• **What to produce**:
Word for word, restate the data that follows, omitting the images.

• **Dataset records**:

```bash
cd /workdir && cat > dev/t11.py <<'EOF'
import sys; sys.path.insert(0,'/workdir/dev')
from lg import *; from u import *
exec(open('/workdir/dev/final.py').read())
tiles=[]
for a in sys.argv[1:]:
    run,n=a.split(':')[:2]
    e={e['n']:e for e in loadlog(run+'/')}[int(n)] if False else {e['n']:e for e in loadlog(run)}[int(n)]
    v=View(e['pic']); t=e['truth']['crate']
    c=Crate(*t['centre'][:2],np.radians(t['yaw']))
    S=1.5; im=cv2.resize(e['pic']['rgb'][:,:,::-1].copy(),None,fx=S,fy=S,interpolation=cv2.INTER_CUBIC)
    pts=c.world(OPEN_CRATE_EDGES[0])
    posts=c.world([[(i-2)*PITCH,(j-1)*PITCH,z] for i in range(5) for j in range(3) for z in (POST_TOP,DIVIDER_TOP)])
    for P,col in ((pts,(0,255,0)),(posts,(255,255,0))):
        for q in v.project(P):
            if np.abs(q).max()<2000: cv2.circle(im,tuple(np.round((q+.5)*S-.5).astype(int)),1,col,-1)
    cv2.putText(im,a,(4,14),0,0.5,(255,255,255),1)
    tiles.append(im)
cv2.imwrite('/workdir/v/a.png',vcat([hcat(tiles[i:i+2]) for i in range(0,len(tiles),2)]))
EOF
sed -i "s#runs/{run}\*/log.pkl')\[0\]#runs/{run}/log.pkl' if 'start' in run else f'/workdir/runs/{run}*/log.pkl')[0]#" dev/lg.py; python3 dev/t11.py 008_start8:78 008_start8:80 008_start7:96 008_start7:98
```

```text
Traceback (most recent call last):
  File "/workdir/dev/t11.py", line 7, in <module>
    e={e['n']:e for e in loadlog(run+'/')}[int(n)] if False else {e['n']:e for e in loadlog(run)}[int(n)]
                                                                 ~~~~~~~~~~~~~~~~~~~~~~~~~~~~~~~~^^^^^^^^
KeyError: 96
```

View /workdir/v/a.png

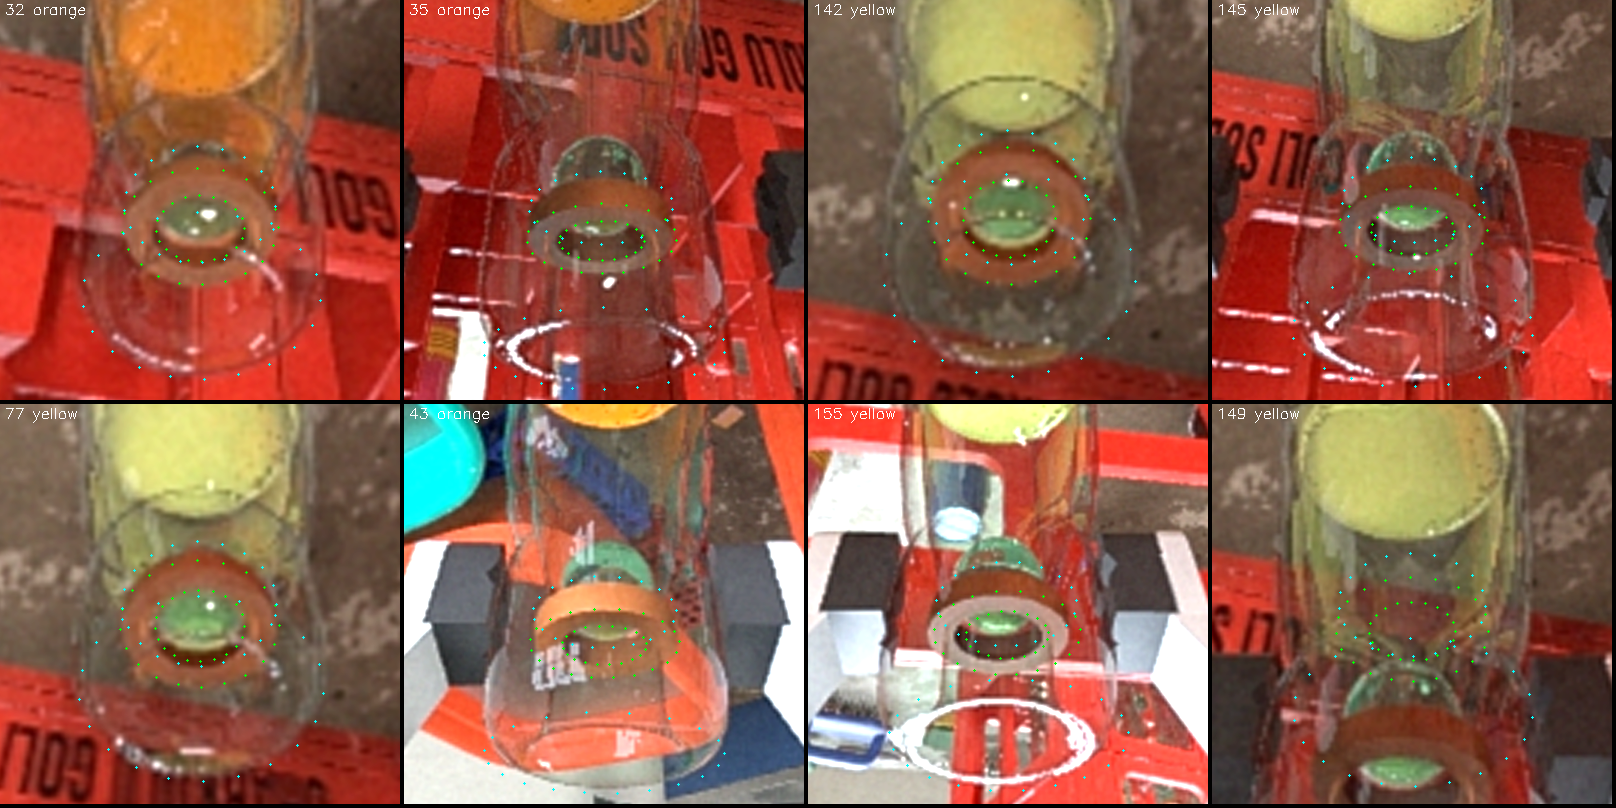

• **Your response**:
```bash
cd /workdir && cat > dev/t11.py <<'EOF'
import sys; sys.path.insert(0,'/workdir/dev')
from lg import *; from u import *
exec(open('/workdir/dev/final.py').read())
tiles=[]
for a in sys.argv[1:]:
    run,n=a.split(':')[:2]
    e={e['n']:e for e in loadlog(run+'/')}[int(n)] if False else {e['n']:e for e in loadlog(run)}[int(n)]
    v=View(e['pic']); t=e['truth']['crate']
    c=Crate(*t['centre'][:2],np.radians(t['yaw']))
    S=1.5; im=cv2.resize(e['pic']['rgb'][:,:,::-1].copy(),None,fx=S,fy=S,interpolation=cv2.INTER_CUBIC)
    pts=c.world(OPEN_CRATE_EDGES[0])
    posts=c.world([[(i-2)*PITCH,(j-1)*PITCH,z] for i in range(5) for j in range(3) for z in (POST_TOP,DIVIDER_TOP)])
    for P,col in ((pts,(0,255,0)),(posts,(255,255,0))):
        for q in v.project(P):
            if np.abs(q).max()<2000: cv2.circle(im,tuple(np.round((q+.5)*S-.5).astype(int)),1,col,-1)
    cv2.putText(im,a,(4,14),0,0.5,(255,255,255),1)
    tiles.append(im)
cv2.imwrite('/workdir/v/a.png',vcat([hcat(tiles[i:i+2]) for i in range(0,len(tiles),2)]))
EOF
sed -i "s#runs/{run}\*/log.pkl')\[0\]#runs/{run}/log.pkl' if 'start' in run else f'/workdir/runs/{run}*/log.pkl')[0]#" dev/lg.py; python3 dev/t11.py 008_start8:78 008_start8:80 008_start7:96 008_start7:98
```

```text
Traceback (most recent call last):
  File "/workdir/dev/t11.py", line 7, in <module>
    e={e['n']:e for e in loadlog(run+'/')}[int(n)] if False else {e['n']:e for e in loadlog(run)}[int(n)]
                                                                 ~~~~~~~~~~~~~~~~~~~~~~~~~~~~~~~~^^^^^^^^
KeyError: 96
```

View /workdir/v/a.png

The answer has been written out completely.